From the outside looking in, my life seems quite enviable. But from the inside-out, discontent and uncertainty breeds a growing resignation tiptoeing ever closer to that final shrug and ultimate sigh. Cynicism bleeds like sap through my veins; it's how I've been conditioned to think via countless heartaches and disappointments, crushed dreams and cherished memories turned bitter by the stain of loss. Cynicism makes life easier in some ways. You learn to curb your expectations, to exercise caution when placing one's hopes. But cynicism fosters a bleak life, stripping the excitement, joy, and adventure out of everyday living. It creates a void where purpose once thrived: in a world so dark and ripe with misfortune, why aim for anything at all? Why take a swing when you've learned you can't help but strike out? This is the quiet desperation that befalls most men: an aching and unpalatable void which we seek to fill with momentary pleasures, our means to escape the dreary wasteland of the human experience, an experience characterized most poignantly by loss, disappointment, and futility.
This quiet desperation seizes me, but there's hope.
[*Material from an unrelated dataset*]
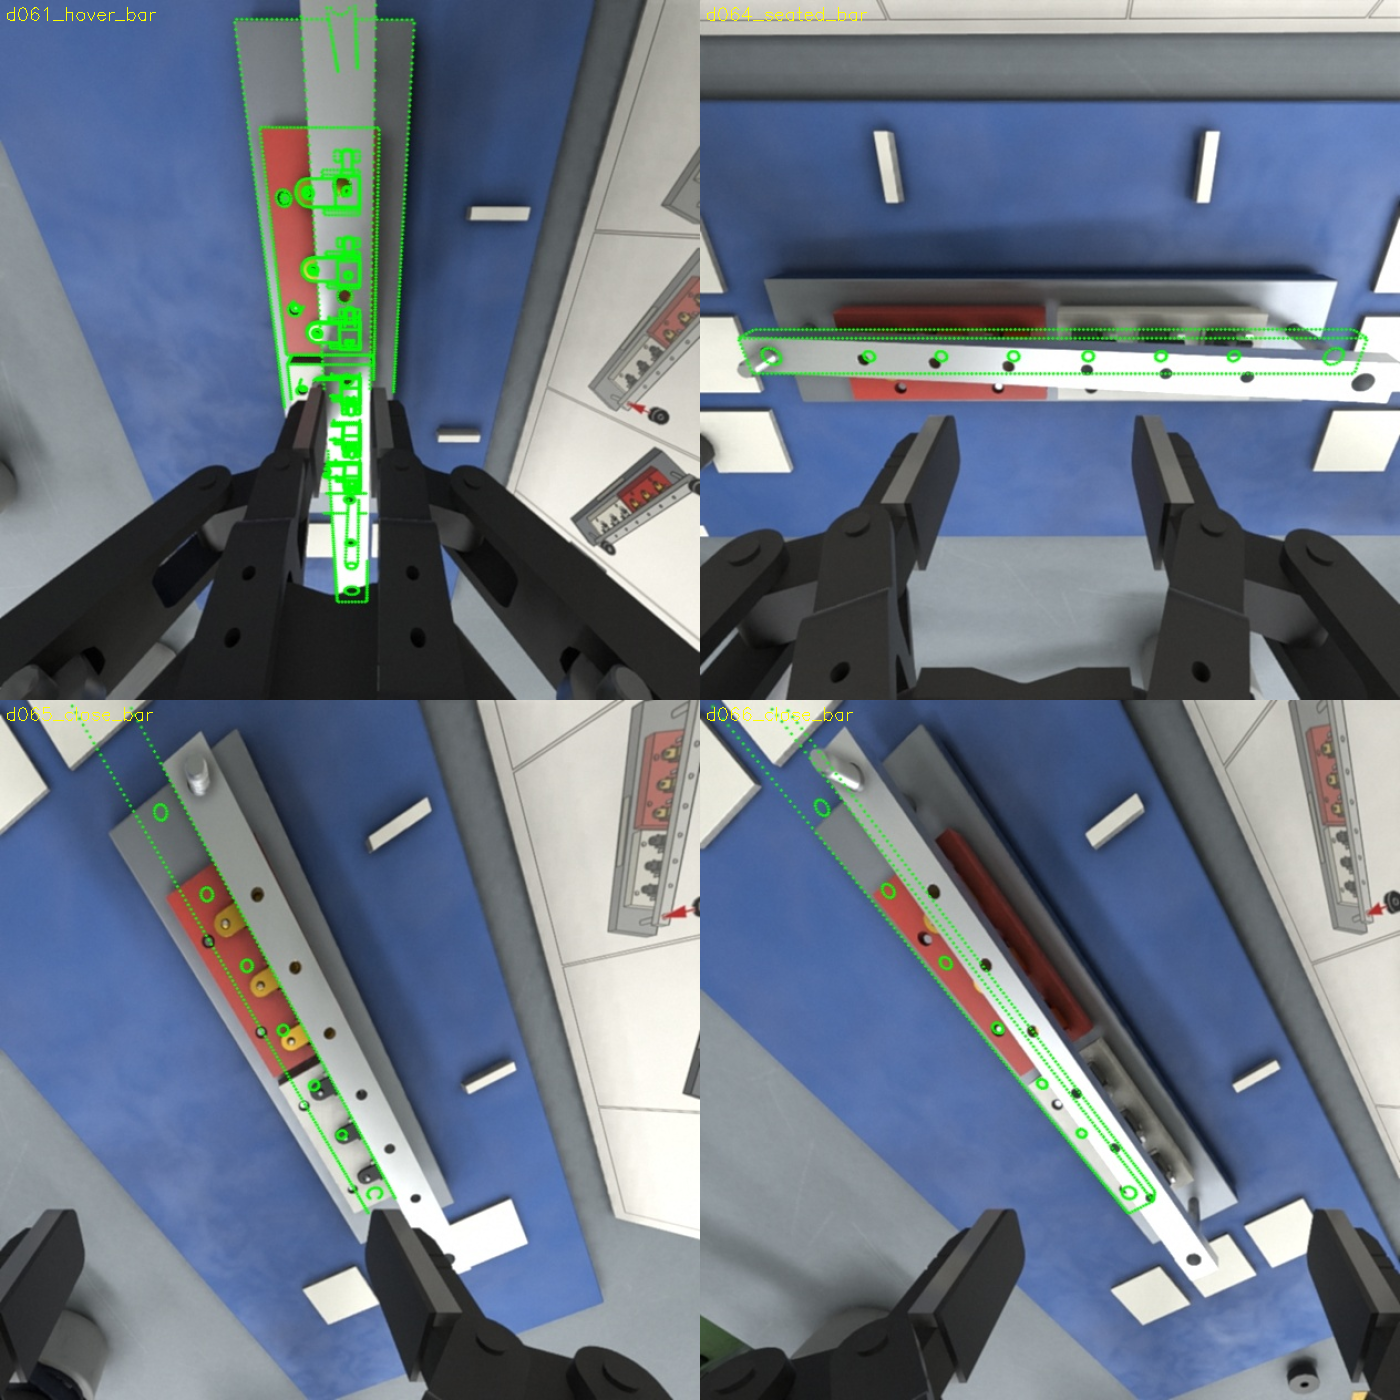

The cynicism isn't ingrained: it's learned, conditioned, from the interplay of events and their interpretations. We don't perceive the world fully but through a kaleidoscope of shifting lenses. We don't have but one way of seeing the world but many, resulting in paradoxical beliefs and incongruities within our muddled worldviews. My cynicism comes not from a balanced, cogent, or objective observation of the world. It's simply a pattern of thinking and seeing that's evolved not so much from without but from within, as I've consistently interpreted life's negative events from a broken, despairing, and confused heart.
The remedy for this cynicism propagating indifference and uncertainty may lie in the root of cynicism itself, those interpretations of how my life is and why it's the way that it is. I may perceive my life as being marked by disappointment and empty dreams, void of meaning and absent substance; I may perceive myself as not cool or not smart or not attractive enough, and I may struggle with the off-balance fear that my life is all but over (damned lymphoma scare). But that's but one way to look at it: I could put on a different lens and see those things I've accomplished (graduated college, living on my own, author of several successful novels, etc.) as well as all the blessings that surround this life of mine, a life that is quite probably in its early stages. Perhaps my perception of my life should be reworked in light of a broader horizon: I have food on my table, I have my health, I can sleep in safety at night, and I have a place to live. I have a car, a cell phone, a TV, and books I can read (by God, I'm literate!). I'm surrounded by loving family and friends, and I'm in the top 1% (now that I've gotten an iPhone). On the outside, my life may look enviable, and that's because it is. People would KILL to have what I have, and I bitch and moan about not having MORE. Ultimately, the problem may not be too narrow a perception but too ungrateful a heart.
As to the reason my life is the way it is, I could interpret my life as a series of misfortunes and broken hopes (as I have consistently done for the past seven years), and in doing so I have to understand why life has turned out the way it is. Perhaps God is punishing me for not being good enough; maybe God's just mad and being mean; maybe God isn't at all interested in what's going on with me. Or maybe God's not at all to blame, but I am; and perhaps God isn't to blame, nor myself fully, but life just goes like this sometimes and reading meaning into its currents is like trying to read signs off the Potomac's surface. But if I see my life as ripe with blessings that 99% of the world craves to have as their own, then I see that I have far more than I ever deserve, and that I'm being quite the annoying and obnoxious bitch when I complain about not having "all those things I've always wanted."
The reorientation of my perspective--gratefulness for what I have, a broader view of my fortune in the world around me, the knowledge that I am loved and favored by God, blessed by him even, and that he hasn't abandoned me--fuels the eradication of the cynicism. It's not about forgetting the past; it's about approaching it from a different perspective, a different angle, seeing it in a new and refreshing way, a way that allows hope and purpose and even fosters such things.
Who do I want to be?
What do I want to do?
And how do I go about it?
The chains of cynicism holding me back must be shaken loose; the shackles must be hewn apart. The darkness must be expunged so that light can shine once more. Beyond the cynicism and its bleak and fatalistic interpretations of my life thus far, there lies a freedom beckoning me forward, inviting me to experience life anew.